From James Bond to Shakespeare it is undeniable that Dame Judi can portray just about any character that is thrown her way. She has been nominated for an Oscar seven times, winning in1998 for her portrayal of Queen Elizabeth I in Shakespeare in Love. But recently, at an online event the actress spoke about how a degenerative eye condition makes learning lines and performing increasingly difficult.
Speaking with Stephen Fry and Hayley Mills for the Vision Foundation – a London sight loss charity – Dame Judi admitted that she is struggling with age-related macular degeneration or AMD. This is a common condition that usually affects people in their 50s and 60s.
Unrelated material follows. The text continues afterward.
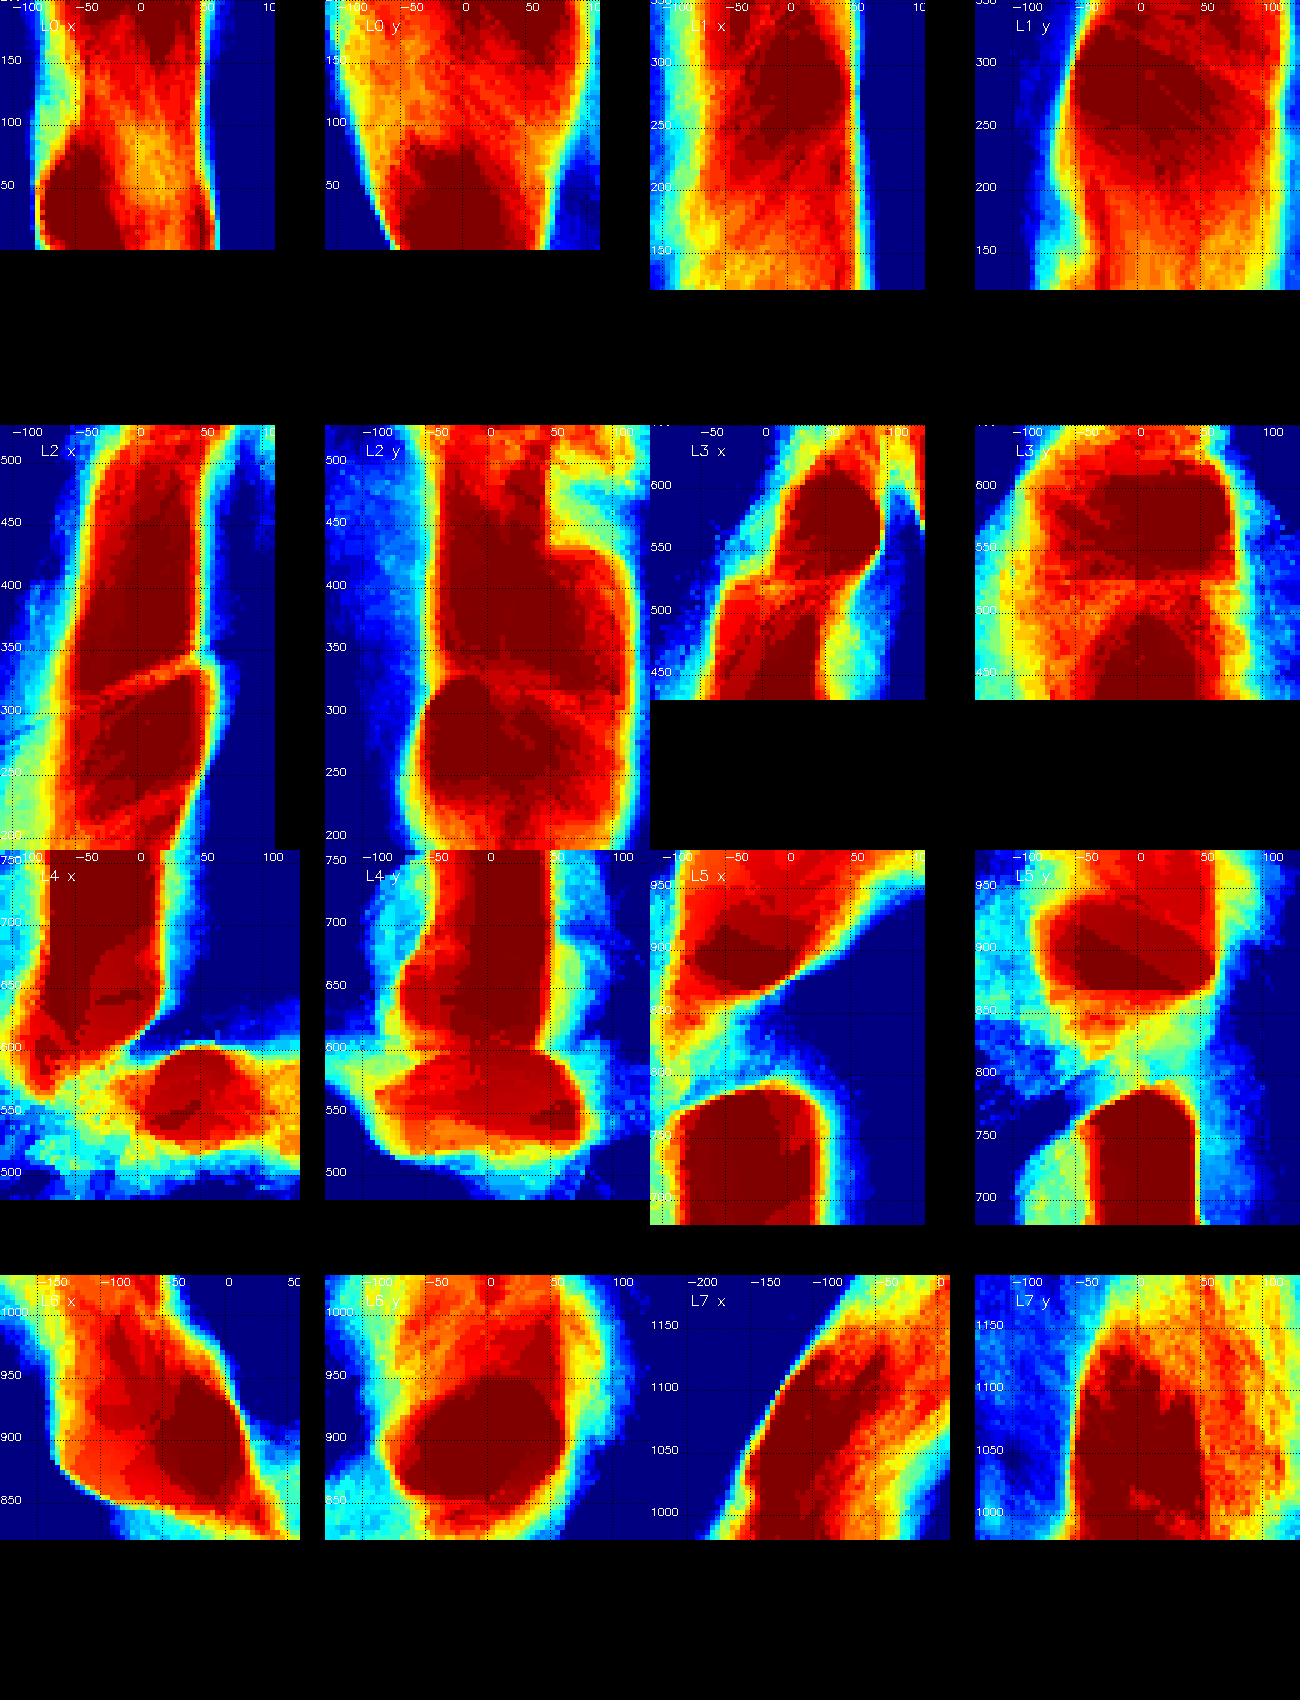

Instead of usual methods that actors use to learn scripts and prepare for their roles, Dame Judi has to rely on friends to repeat them as she cannot read the text. The actress said: ”I’ve had to find another way of learning lines and things, which is having great friends of mine repeat them to me over and over and over again.”
“So I have to learn through repetition, and I just hope that people won’t notice too much if all the lines are completely hopeless!”
In line with her wicked sense of humour she added: “I can easily go up and play a whole scene with somebody who is totally the wrong person.”
READ MORE: How to sleep: The ‘military method’
“During lockdown I made a film and I was up close addressing people wearing masks during rehearsals, nothing to do with any scene I’m in. It’s kind of exquisite if you can do that and that’s the good side of it, and you have to look at that side of it.”
The cause of Dame Judi’s sight loss seems to be genetic as she explains that her mother also had a similar condition. In fear that her own daughter Finty will be handed the same fate, she ensures that she has regular eye tests.
In addition to her sight, the star explained that she also struggles with hearing, making things even harder for herself in the acting world. “I can’t hear nor can I see them,” Dame Judi chuckled when asked how much she can still see fellow actors.
Although the dangers of total blindness are minimal in individuals who suffer from AMD, the NHS states that without treatment symptoms can get gradually worse over time. This can either take several years (dry AMD) or occur extremely quickly within a matter of weeks or months (wet AMD).
Symptoms of AMD
The condition can present itself in multiple different ways. Usually it affects the middle part of your vision, not the peripheral vision (edges). This is something that Dame Judi has also admitted.
The first sign of the condition is often a blurred or distorted area in your vision. This can occur in either one eye or both. As the condition worsens, some people experience a black mark or something in the middle of their vision, blocking most of what they are able to see.
Other possible symptoms according to the NHS include seeing straight lines as wavy or crooked, objects looking smaller than normal, colours seeming less bright and seeing things that aren’t there – hallucinations.
If you become worried about your eyesight it is important to book an appointment with an optician straight away. Sometimes signs of AMD can be found early before symptoms occur.
Opticians will often use a magnifying glass with a light to look at the back of your eyes and check your vision. They may also put drops in your eyes to make it easier for them to spot any potential problems.
As with most conditions, there are risk factors that can increase your chances of developing AMD. As is the case with Dame Judi, genetics can be one. In addition, obesity and cardiovascular disease are also known to increase your risk of AMD according to The Mayo Clinic. Therefore it is important to visit your optician the recommended amount of times a year which is twice.
Depending on the type of AMD the individual has – dry or wet – treatments may differ. For the most serious of the two types, which is wet AMD people may be offered frequent eye injections or therapy.
Eye injections, although graphic sounding, stop vision getting worse in nine out of 10 people and improves vision in three out of 10.This successful treatment involves injections directly into the eye usually every couple of months. Numbing drops are used before the treatment to avoid discomfort.
Therapies on the other hand can include photodynamic therapy (PDT). This is where a light is shined at the back of the eyes to destroy the abnormal blood vessels that are causing the condition. They can be used alongside eye injections and again the procedure is repeated every few months.
Research into new treatments for AMD is ongoing as none so far can cure the condition completely. For those living with AMD, using devices such as a magnifying glass, ensuring you have bright lighting in your home and downloading software and mobile apps onto tablets and mobile phones can all help you live with the condition.